Following on from Schneier’s talk yesterday on the three biggest risks to information security in 2012, this discussion focussed purely on the topic of Schneier’s latest book, Liars and Outliers.
Here are some of the session highlights:
• Security depends on people. “I started in cryptography because I didn’t like people. I wanted to study numbers. Anyone in security needs to understand that people act in unpredictable ways.”
• The ID theft concern is great. “We worry that ID theft will become such a danger that people would stop shopping and doing stuff online. We’re not there yet. There’s the potential for this to happen, but it’s our job as security professionals to make sure it doesn’t”.
• Too much security is a problem: “If there’s too much security you lose all ability for social change.”
• Attackers and technology move faster than the defense: “Attackers use brand new technologies and we respond with defense. As technology moves faster, there is larger scope for defections and the amount of danger that a single defector can do increases”.
• Anonymous isn’t all bad: “Some of the stuff anonymous is doing has social good and worth. Some of the stuff they’re doing is bad. A lot of its actions show it to be immoral. Whistleblowers are good for society.
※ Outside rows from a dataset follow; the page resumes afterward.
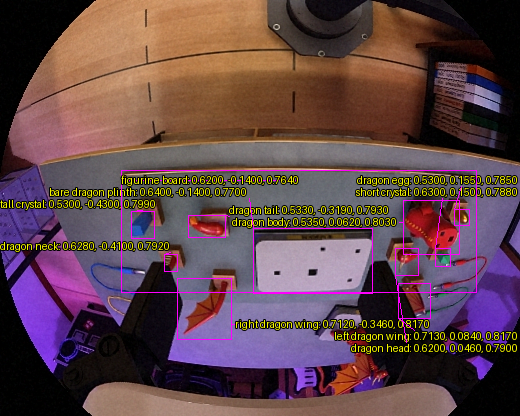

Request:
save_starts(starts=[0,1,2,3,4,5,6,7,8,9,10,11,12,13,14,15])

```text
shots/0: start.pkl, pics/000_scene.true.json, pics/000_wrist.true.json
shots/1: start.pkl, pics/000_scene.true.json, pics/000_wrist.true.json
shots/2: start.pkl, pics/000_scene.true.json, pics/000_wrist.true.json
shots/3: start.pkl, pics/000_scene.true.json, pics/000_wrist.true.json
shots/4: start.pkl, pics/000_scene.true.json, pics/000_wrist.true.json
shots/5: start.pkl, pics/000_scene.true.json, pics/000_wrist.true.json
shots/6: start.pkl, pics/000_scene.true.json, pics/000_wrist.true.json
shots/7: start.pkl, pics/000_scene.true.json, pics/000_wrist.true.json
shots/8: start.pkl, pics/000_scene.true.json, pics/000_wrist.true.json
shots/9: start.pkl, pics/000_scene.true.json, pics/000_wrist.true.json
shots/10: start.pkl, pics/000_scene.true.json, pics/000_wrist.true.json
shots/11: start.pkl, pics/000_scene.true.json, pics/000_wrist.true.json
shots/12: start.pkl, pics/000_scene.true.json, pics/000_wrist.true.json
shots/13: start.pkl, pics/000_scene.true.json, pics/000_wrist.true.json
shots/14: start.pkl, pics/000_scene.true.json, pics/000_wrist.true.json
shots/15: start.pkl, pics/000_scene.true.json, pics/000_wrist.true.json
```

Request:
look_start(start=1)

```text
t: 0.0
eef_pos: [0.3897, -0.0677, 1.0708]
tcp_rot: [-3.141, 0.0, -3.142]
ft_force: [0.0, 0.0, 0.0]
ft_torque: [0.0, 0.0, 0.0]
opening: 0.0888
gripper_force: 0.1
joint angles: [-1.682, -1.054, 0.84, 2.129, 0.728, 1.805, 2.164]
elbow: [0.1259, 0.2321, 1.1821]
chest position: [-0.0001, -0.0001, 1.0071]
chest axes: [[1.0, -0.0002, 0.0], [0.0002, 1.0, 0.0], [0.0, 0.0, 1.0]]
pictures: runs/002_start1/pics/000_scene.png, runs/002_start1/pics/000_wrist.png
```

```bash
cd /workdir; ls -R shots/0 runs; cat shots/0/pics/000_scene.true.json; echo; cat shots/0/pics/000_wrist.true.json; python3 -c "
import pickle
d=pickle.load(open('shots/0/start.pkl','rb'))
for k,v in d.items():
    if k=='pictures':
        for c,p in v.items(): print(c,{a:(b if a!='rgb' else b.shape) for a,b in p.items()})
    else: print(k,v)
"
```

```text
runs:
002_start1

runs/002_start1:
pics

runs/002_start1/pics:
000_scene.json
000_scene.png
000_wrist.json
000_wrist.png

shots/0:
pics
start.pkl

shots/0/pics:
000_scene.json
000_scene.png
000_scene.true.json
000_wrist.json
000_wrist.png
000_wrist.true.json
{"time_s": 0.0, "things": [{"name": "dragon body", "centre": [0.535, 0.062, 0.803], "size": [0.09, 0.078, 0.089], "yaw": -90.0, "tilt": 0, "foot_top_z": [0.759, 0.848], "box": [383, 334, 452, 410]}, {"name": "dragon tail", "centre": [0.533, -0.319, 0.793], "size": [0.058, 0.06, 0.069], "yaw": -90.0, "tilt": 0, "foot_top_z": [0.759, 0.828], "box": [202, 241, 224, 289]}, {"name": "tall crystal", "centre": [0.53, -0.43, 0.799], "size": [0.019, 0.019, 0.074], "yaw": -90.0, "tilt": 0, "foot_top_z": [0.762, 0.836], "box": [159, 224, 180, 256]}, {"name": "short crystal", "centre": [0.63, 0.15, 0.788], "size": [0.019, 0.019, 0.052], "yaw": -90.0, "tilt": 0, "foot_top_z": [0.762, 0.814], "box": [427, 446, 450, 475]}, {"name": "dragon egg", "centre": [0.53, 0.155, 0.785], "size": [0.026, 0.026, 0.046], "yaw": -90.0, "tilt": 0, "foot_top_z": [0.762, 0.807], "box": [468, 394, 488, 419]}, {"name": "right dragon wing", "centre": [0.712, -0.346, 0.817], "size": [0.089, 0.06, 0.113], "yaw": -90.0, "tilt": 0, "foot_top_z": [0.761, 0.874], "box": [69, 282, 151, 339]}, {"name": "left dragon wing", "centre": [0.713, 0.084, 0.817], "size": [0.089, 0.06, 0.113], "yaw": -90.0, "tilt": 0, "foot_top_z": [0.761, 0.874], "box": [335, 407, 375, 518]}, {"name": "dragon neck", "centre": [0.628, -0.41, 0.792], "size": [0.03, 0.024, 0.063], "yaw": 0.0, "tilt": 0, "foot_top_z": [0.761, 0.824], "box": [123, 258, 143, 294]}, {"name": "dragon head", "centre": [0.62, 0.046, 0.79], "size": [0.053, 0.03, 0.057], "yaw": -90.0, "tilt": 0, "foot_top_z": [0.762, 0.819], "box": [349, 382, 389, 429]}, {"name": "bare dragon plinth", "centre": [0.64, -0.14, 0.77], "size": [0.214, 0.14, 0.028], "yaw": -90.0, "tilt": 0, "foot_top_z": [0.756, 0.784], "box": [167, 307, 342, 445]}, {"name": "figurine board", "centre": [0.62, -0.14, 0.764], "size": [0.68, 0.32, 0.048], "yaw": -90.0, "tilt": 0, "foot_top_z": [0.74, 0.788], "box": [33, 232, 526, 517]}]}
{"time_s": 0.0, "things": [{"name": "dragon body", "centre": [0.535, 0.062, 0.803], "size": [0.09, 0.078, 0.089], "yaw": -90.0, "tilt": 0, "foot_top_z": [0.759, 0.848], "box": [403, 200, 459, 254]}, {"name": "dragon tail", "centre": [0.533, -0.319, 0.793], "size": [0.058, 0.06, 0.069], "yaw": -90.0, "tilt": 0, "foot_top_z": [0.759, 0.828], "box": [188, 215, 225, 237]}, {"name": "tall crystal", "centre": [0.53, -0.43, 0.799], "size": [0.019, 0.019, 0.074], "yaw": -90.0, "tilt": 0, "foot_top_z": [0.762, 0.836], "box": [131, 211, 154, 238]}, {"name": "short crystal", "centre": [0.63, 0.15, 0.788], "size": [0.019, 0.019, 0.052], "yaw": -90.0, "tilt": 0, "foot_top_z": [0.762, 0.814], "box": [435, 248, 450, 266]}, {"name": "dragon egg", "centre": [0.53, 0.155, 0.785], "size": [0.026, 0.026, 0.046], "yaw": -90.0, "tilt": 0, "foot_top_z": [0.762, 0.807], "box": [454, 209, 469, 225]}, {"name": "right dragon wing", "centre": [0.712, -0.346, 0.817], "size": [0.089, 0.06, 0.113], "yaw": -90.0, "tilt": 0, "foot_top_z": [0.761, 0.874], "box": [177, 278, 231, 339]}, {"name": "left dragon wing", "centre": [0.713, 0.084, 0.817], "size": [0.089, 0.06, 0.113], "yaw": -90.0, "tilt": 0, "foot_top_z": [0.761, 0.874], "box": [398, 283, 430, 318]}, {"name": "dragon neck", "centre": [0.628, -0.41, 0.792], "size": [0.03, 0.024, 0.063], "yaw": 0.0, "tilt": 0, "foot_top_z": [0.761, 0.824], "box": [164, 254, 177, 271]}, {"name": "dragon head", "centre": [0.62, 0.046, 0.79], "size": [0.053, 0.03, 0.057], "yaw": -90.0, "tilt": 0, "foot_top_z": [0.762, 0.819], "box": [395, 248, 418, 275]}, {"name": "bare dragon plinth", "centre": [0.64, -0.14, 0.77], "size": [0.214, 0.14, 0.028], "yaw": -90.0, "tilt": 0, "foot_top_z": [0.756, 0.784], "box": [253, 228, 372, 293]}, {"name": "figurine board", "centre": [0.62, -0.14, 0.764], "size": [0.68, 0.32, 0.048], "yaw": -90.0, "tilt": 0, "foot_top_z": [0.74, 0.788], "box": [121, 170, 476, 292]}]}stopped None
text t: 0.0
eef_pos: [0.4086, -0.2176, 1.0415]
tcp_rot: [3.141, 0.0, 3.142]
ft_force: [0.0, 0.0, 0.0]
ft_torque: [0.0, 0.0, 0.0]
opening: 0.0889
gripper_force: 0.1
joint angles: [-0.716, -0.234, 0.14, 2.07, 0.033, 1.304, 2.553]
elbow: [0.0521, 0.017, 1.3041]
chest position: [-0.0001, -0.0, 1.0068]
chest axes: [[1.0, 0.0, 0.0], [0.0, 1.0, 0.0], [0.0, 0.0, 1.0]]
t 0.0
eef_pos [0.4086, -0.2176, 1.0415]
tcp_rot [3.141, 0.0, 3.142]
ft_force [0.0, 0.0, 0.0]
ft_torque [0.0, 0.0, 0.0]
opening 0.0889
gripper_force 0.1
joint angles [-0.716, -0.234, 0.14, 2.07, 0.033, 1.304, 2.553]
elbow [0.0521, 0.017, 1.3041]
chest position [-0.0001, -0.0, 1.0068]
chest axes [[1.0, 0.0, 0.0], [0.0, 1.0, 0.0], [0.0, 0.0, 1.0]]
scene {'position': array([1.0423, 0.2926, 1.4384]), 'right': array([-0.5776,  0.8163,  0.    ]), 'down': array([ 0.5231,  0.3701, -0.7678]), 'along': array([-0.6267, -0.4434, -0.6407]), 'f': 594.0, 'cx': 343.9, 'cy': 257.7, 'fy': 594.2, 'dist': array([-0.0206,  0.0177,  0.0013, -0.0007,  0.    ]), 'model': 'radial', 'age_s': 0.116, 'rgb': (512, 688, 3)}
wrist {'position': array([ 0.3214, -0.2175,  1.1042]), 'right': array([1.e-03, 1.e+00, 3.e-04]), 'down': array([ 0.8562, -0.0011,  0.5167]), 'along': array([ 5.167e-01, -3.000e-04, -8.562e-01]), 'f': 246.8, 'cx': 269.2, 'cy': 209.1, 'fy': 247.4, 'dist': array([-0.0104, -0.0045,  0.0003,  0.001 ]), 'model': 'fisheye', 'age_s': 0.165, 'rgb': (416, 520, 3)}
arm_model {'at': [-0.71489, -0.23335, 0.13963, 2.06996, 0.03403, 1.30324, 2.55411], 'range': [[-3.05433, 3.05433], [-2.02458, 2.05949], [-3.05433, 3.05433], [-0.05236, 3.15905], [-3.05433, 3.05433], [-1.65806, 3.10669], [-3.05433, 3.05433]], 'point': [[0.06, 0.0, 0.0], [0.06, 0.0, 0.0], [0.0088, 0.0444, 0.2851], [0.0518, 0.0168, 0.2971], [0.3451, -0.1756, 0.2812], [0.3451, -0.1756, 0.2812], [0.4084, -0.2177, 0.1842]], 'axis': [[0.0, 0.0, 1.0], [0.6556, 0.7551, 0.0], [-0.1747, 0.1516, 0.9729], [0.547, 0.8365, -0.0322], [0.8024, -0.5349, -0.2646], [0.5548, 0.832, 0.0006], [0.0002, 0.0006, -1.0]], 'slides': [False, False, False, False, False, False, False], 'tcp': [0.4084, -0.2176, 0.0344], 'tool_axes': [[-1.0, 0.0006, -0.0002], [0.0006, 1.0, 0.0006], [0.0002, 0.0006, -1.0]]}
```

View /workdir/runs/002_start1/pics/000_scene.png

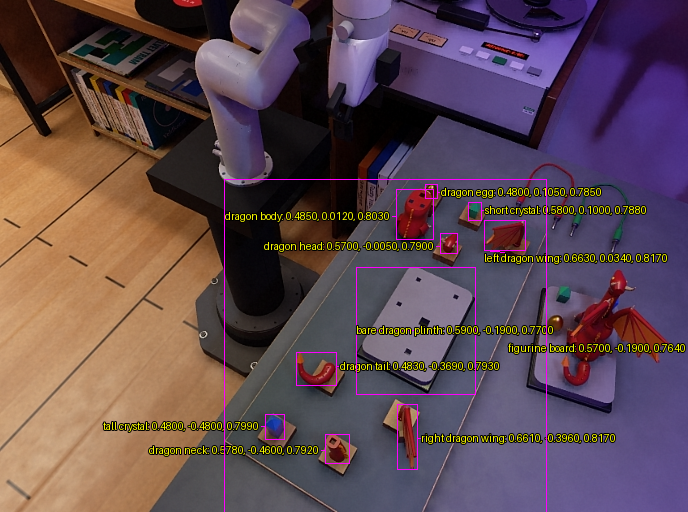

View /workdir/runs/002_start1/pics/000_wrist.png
People that break into stuff for fun are not.”
• Anonymous isn’t as good as you think they are: “Anonymous are perceived to be better than they are because they only publish their successes.”
• Anonymous isn’t a group: “Anonymous is more of a name that anyone can pub upon themselves if they act in a way that is consistent with Anonymous’ work. We shouldn’t think of them as an actual group”.
• Trust is easier in smaller social groups: “People can navigate complicated, intimate trust boundaries. These boundaries start failing when the social group gets bigger or the social group moves online”.
• Technology makes us better: “Technology allows us to be more moral. It’s a phenomenal for us as a species. It makes us better. Will the bad guys drown this out? I hope not”.
Bruce Schneier’s book ‘Liars and ‘Outliers’ is available at the RSA bookstore.